I’d love to tell you that we don’t own a car and bike everywhere, but alas we don’t live in Longmont.  Atlanta suburbs are some of the least bike friendly areas I have seen.  Its a daily occurrence in the local patch of some brave lad getting run down by an irate commuter.  For this reason an automobile is a necessity for us.

We keep our transportation cost low and it is only 1.63% of our budget.  Based on my research in that post where I compare our single income budget to actual mean spend of high income US residents, the mean transportation expense for high income people is 9.43% of income.  For lower earners, the transportation expense is even higher.  This makes it the second highest expense just following housing.  The frequency of buying becomes paramount especially If you are swapping out your ride every three to five years.
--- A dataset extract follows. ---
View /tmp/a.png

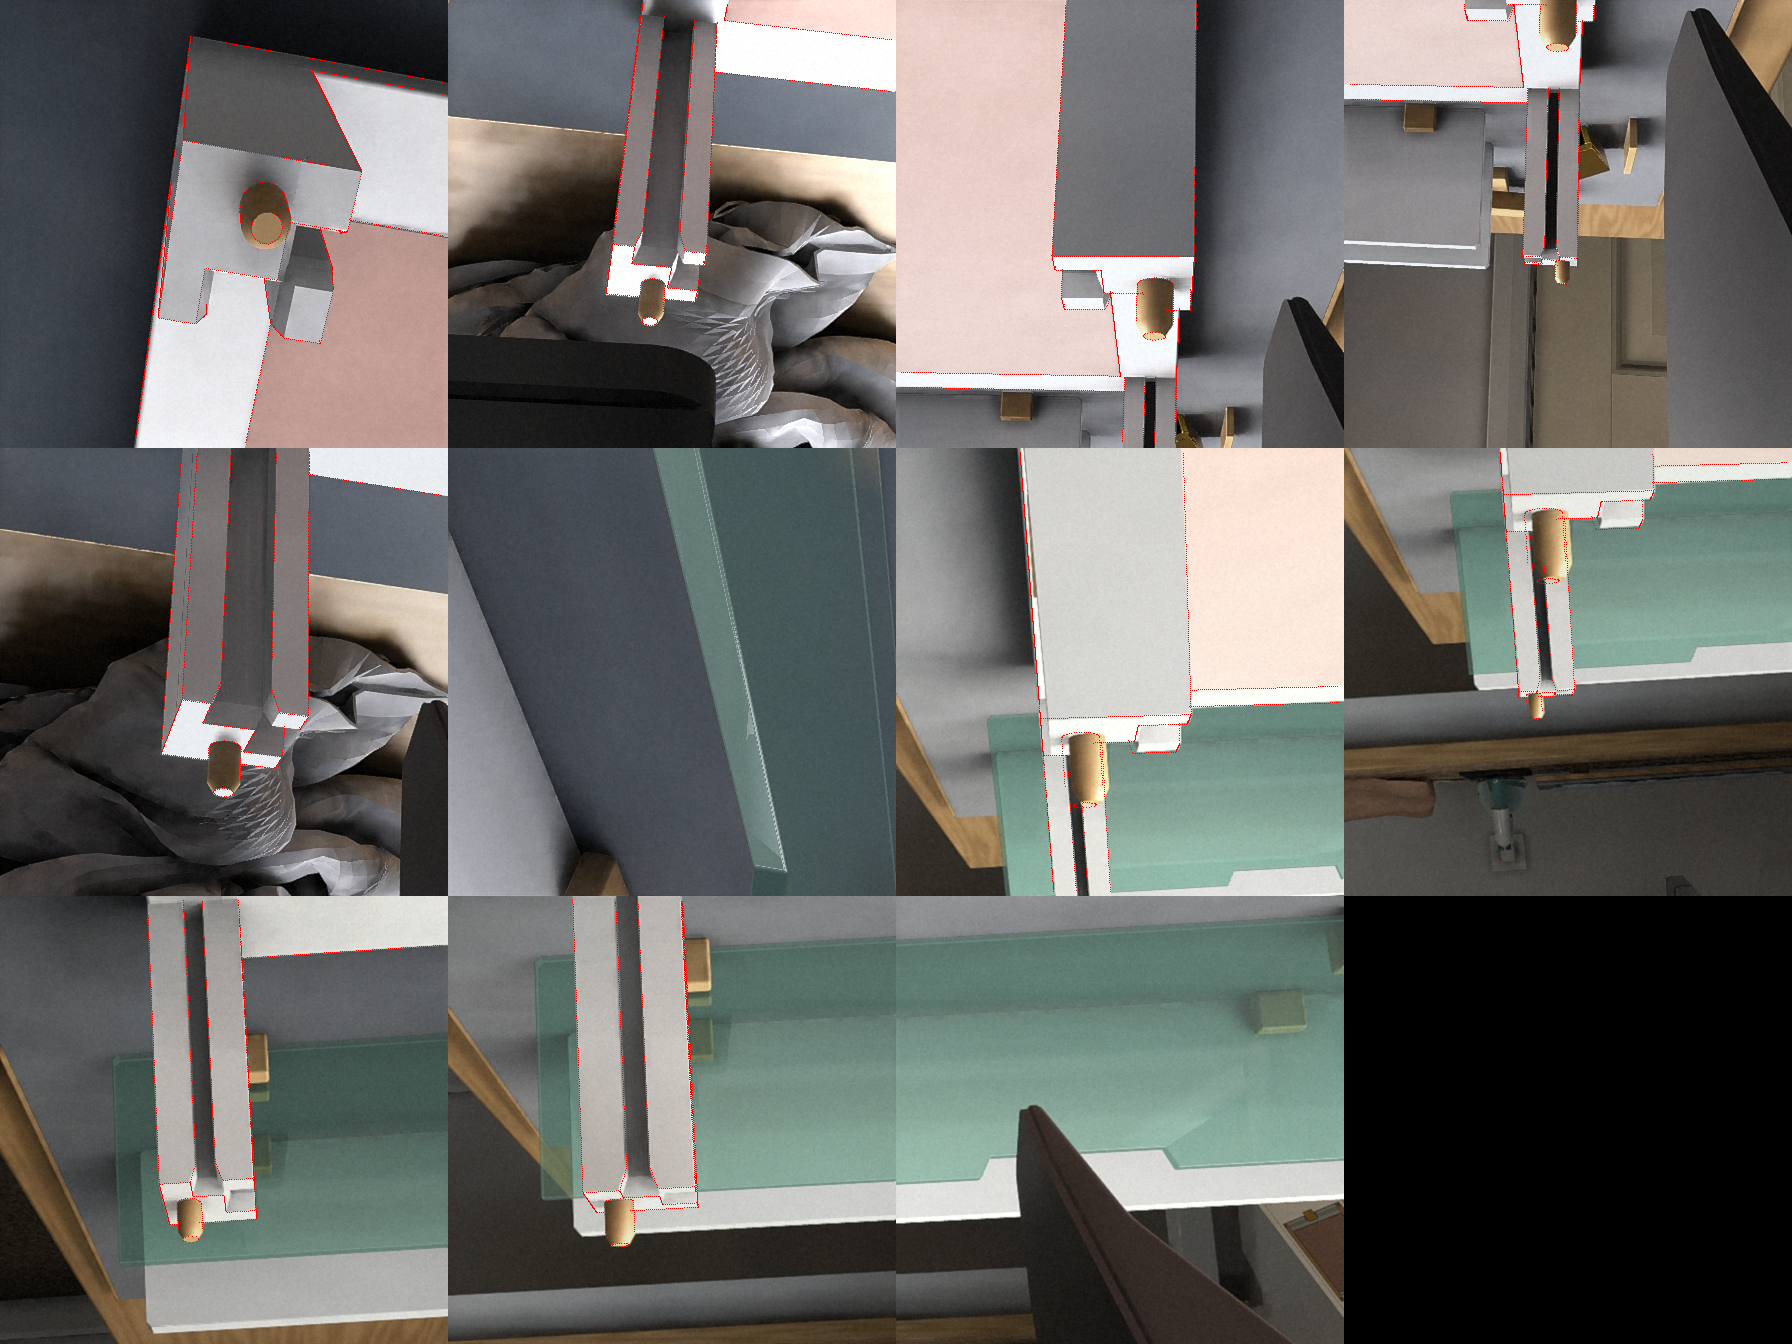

We finally upgraded our cars after ten years for the safety of our newly born children.  When my first child was born, I envisioned my wife with the kids stranded on the side of one of the highest trafficked highways in Atlanta that she commutes on everyday.  With a pregnant wife by my side, we were an easy mark in the dealership, but still negotiated a fantastic deal.

There have been many debates with financial bloggers over taking a loan versus paying cash.  We always pay cash.  When we write a check it forces us to consider what is really important to us.  When we have to pay a couple extra thousand dollars for an upgraded featured versus an extra $15 per month, it makes us really think about whether we need adaptive cruise or parking assist.

The cars we purchase, like our Toyota 4 Runner, are extemely dependable and have a great a residual value.  Based on Kelly Blue Book, the trade in value of our 4 Runner has lost about 32.5% over 4 years from its original purchase price since 2013.

How we do it

  • Buy dependability and quality.
  • Purchase automobiles with outstanding residual values.
  • Keep vehicles for over 10 years.
  • Drive as little as possible.
  • Alway pay cash.

#3 Buy Less House than you can “Afford”

The standard guidance for loan approval is limiting the payment to no more than 30% to 35% of your pretax monthly income.  This amount of mortgage is far from conservative and would make us downright uncomfortable.  This leaves little contingency for when life happens, a layoff or a medical issue.  Even though we think of our home as a quasi investment, it is still a major expense with little in the form of expected appreciation higher than inflation.

Our total housing expense, including insurance, tv/phone/internet, utilities, lawn service and house cleaning total only 16.73% of our take home pay on a single income.  The take home pay is after automatic deductions like maxing out our 401ks, medical insurance, HSA contributions and a few other investments.

How we did it

  • Buy a house with at least 20% down to avoid PMI.
  • Do not buy a house worth more than 1.5x annual income (Our house is now valued at less than 1x our annual income on a single income.)
  • Stay put for as long as possible, preferably forever.
  • Find the best school districts you can afford.  New families flock to great schools driving up the capital appreciation.

How are you frugal with the large purchases?  What rules of thumb do you follow with your largest purchases?